Deux générations sur le même balcon (Dossier spécial seniors)
Alors que les frais destinés au logement restent la dépense qui pèse le plus dans le porte-monnaie des Français, les conditions d'accès à un appartement se compliquent de génération en génération.
Aujourd'hui, des garanties strictes sont exigées par les propriétaires : a minima, des fiches de paye attestant d'un revenu mensuel au moins trois fois supérieur au montant du loyer. Certains n'hésitent pas à basculer de l'indiscrétion à la discrimination en affichant leurs prétentions sur la Toile. Ainsi, des locations « pour situations stables » sont proposées à de potentiels locataires aux « CDI demandés ». Les agences immobilières, moins regardantes, jouent les passeurs et laissent une facture salée de 13€/m2. Dans ce contexte difficile, trouver un appartement peut s'avérer très compliqué pour les étudiants, encore inactifs sur le marché de l'emploi.
La cohabitation intergénérationnelle se présente alors comme une alternative innovante qui propose une même solution à deux problèmes de société. D'un côté, les difficultés que rencontrent les jeunes de moins de 30 ans pour se loger ; de l'autre, l'isolement dont sont victimes les seniors. Cet échange de bons procédés semble donc favorable aux deux tranches d'âge : l'une sans le sou, l'autre vulnérable.
Gagnant- gagnant
Opter pour un logement intergénérationnel comporte de nombreux avantages. Pour les personnes âgées qui proposent de partager leur logement, cohabiter signifie maintenir un lien social dynamisant, entretenir des échanges au quotidien et se sentir sécurisées en cas d'imprévus. Si la cohabitation procure un complément de revenus pour certains, d'autres au contraire n'exigent aucune participation aux frais et mettent en avant l'aspect humain de cette aventure transgénérationnelle.
Du côté des jeunes, notamment ceux qui quittent le foyer familial pour la première fois, cette solution est également un rempart contre la solitude qui résulte de leur arrivée dans un nouvel environnement. En plus de rassurer leurs parents, ils auront l'assurance d'investir un logement confortable, de courte durée et à un prix défiant toute concurrence : un bénéfice non négligeable à une période qui leur demande de la mobilité et de faibles dépenses. Ce mode de vie peut également s'avérer efficace pour des jeunes travailleurs amenés à exercer une activité à temps partiel, dans une ville éloignée de leur domicile. Mais cette colocation atypique est avant tout l'occasion précieuse d'entretenir un dialogue régulier avec leurs aînés et d'acquérir une meilleure connaissance de cette génération et de ses besoins. Resserrer les liens sociaux à travers les aléas du « vivre ensemble » semble bien l'objectif principal de ce dispositif.
Dispositif encadré
Cette initiative sociale et citoyenne voit sa cote de popularité grimper en flèche depuis plus de dix ans. Pour chapeauter les binômes, des associations se sont développées partout en France. Elles se chargent de mettre en relation les hébergeurs et les hébergés en fonction de leur profil et de leurs attentes, et veillent au respect de valeurs mutuelles. Entre-aide et convivialité sont les piliers d'un engagement réciproque officialisé sous forme de charte. Au lendemain de la canicule de 2003, ces structures locales et régionales se sont fédérées au sein du réseau CosI. Alertées par la vague de décès causés par les fortes chaleurs, les associations ont décidé de mettre en place une alternative durable afin de lutter contre l'isolement des seniors.

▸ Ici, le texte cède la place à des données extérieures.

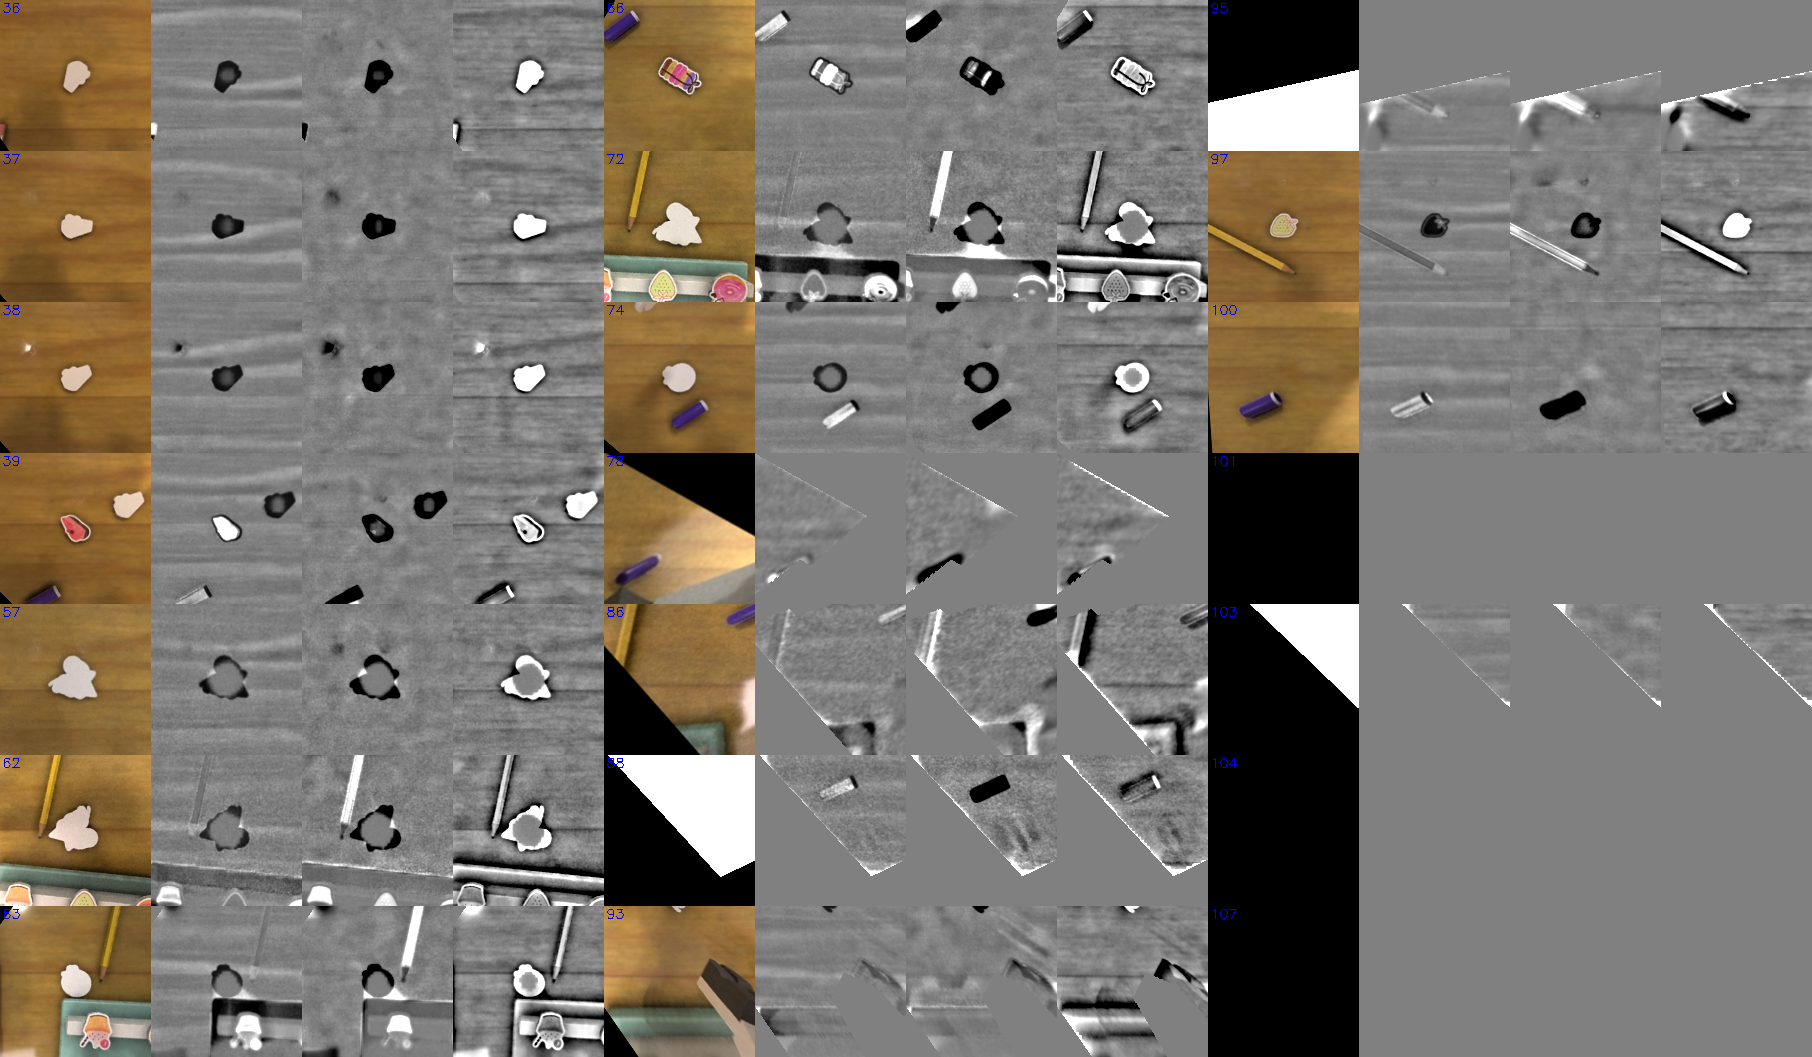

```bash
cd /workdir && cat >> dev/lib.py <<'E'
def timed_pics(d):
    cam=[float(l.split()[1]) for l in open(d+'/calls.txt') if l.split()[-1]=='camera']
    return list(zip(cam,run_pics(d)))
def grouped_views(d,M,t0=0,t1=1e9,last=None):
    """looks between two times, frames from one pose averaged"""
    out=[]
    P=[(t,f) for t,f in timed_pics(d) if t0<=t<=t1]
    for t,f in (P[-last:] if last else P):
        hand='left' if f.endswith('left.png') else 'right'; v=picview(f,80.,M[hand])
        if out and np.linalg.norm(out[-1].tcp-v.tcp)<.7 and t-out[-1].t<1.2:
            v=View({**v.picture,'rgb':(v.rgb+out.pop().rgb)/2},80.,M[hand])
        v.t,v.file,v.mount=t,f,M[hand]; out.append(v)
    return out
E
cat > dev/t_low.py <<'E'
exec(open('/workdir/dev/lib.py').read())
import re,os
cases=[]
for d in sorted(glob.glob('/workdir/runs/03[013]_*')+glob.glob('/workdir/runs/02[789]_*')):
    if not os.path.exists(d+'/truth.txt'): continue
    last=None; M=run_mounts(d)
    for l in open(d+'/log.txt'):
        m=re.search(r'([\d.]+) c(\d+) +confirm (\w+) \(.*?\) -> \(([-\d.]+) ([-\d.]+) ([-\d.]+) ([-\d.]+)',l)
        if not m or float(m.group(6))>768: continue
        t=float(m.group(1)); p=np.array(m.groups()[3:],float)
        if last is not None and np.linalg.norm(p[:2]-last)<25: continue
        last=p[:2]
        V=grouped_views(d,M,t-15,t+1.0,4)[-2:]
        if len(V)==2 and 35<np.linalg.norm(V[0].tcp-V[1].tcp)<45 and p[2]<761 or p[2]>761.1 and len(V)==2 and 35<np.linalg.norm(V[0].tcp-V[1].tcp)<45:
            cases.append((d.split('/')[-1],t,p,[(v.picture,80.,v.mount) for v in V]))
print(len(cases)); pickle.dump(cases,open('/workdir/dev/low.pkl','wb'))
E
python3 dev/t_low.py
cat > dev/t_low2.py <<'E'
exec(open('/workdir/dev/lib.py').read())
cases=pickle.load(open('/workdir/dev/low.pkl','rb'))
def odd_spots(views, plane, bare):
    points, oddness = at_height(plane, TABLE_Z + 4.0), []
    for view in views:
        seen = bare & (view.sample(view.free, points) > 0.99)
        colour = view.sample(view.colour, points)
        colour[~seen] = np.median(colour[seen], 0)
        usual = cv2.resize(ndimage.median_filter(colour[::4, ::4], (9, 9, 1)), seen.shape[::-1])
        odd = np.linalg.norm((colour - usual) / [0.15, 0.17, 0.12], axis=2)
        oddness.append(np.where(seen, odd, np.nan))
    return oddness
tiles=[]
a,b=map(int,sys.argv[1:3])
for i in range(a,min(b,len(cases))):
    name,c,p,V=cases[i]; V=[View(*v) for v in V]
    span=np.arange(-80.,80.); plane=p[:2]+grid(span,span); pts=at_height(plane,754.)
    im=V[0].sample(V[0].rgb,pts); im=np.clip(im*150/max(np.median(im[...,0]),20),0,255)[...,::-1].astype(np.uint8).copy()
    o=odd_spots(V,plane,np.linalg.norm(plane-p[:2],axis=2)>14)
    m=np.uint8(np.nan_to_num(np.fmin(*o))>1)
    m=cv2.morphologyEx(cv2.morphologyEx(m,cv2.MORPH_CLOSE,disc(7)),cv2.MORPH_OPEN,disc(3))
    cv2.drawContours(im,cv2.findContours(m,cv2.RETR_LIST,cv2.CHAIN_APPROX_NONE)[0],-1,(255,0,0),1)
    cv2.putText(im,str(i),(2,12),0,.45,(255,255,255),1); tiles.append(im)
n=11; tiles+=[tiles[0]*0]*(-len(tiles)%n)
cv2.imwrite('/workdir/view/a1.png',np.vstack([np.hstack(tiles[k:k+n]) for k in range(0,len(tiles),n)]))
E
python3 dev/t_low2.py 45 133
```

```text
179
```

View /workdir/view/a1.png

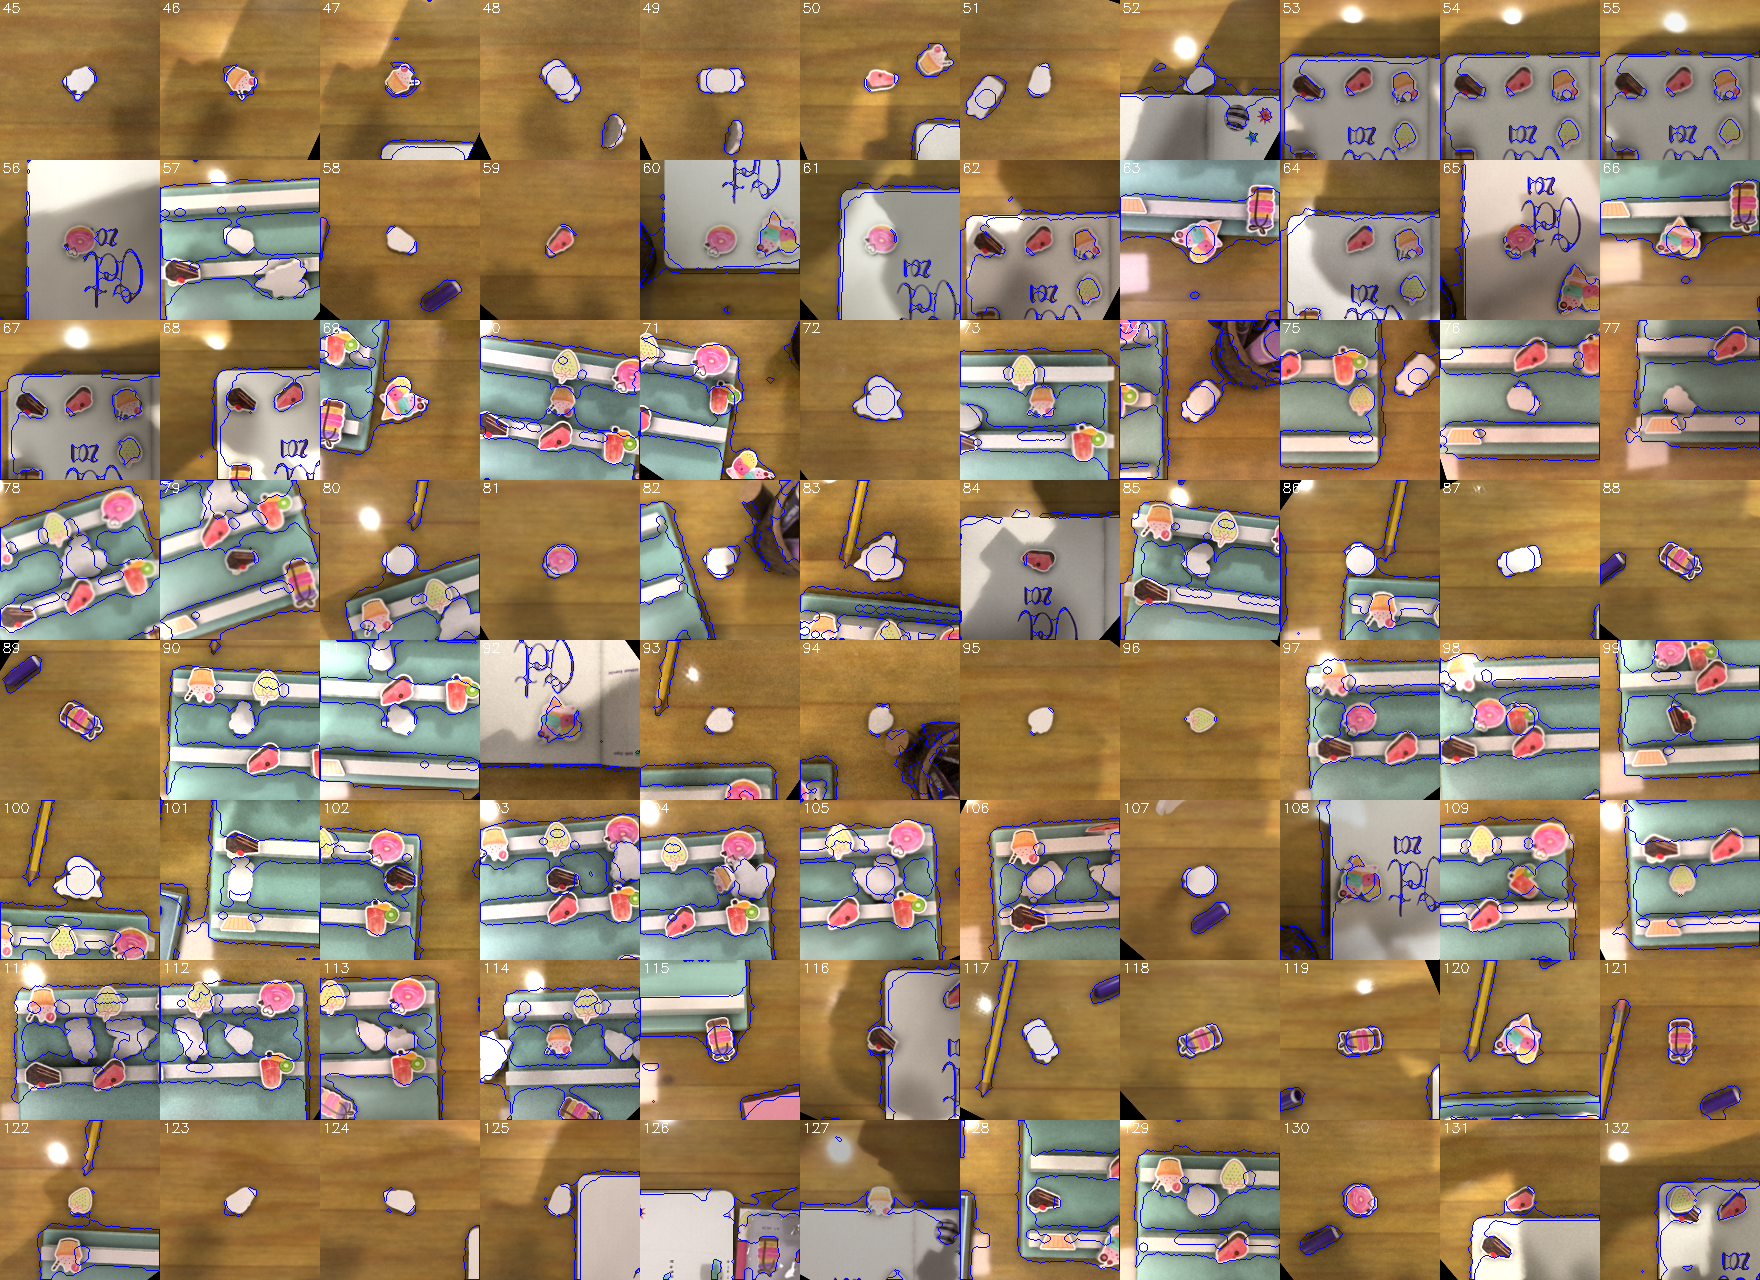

Aujourd'hui, il existe deux modèles principaux de cohabitation solidaire intergénérationnelle. Une formule exempte de loyer, dans laquelle le jeune s'engage à être présent le soir et à aider la personne âgée dans certaines taches (faire les courses, le ménage, cuisiner, sortir les poubelles...). Cet accord est en partie tributaire de l'autonomie du senior mais, dans tous les cas, le colocataire ne se substitue pas à une aide à domicile ou à un accompagnement médicalisé, tout comme son aîné ne devient pas son assistante sociale. Vous pouvez également opter pour un format plus « traditionnel », où l'étudiant est hébergé à domicile en échange d'un petit loyer ou d'une participation aux frais (entre 70 et 200€ par mois). Le jeune est alors complètement indépendant mais doit toujours être en mesure de respecter ses engagements en s'investissant durablement dans l'élaboration d'une vie quotidienne faite d'écoute et de partage. Le retraité, lui aussi, doit être capable de s'adapter au mode de vie de son hôte afin de construire un équilibre à deux.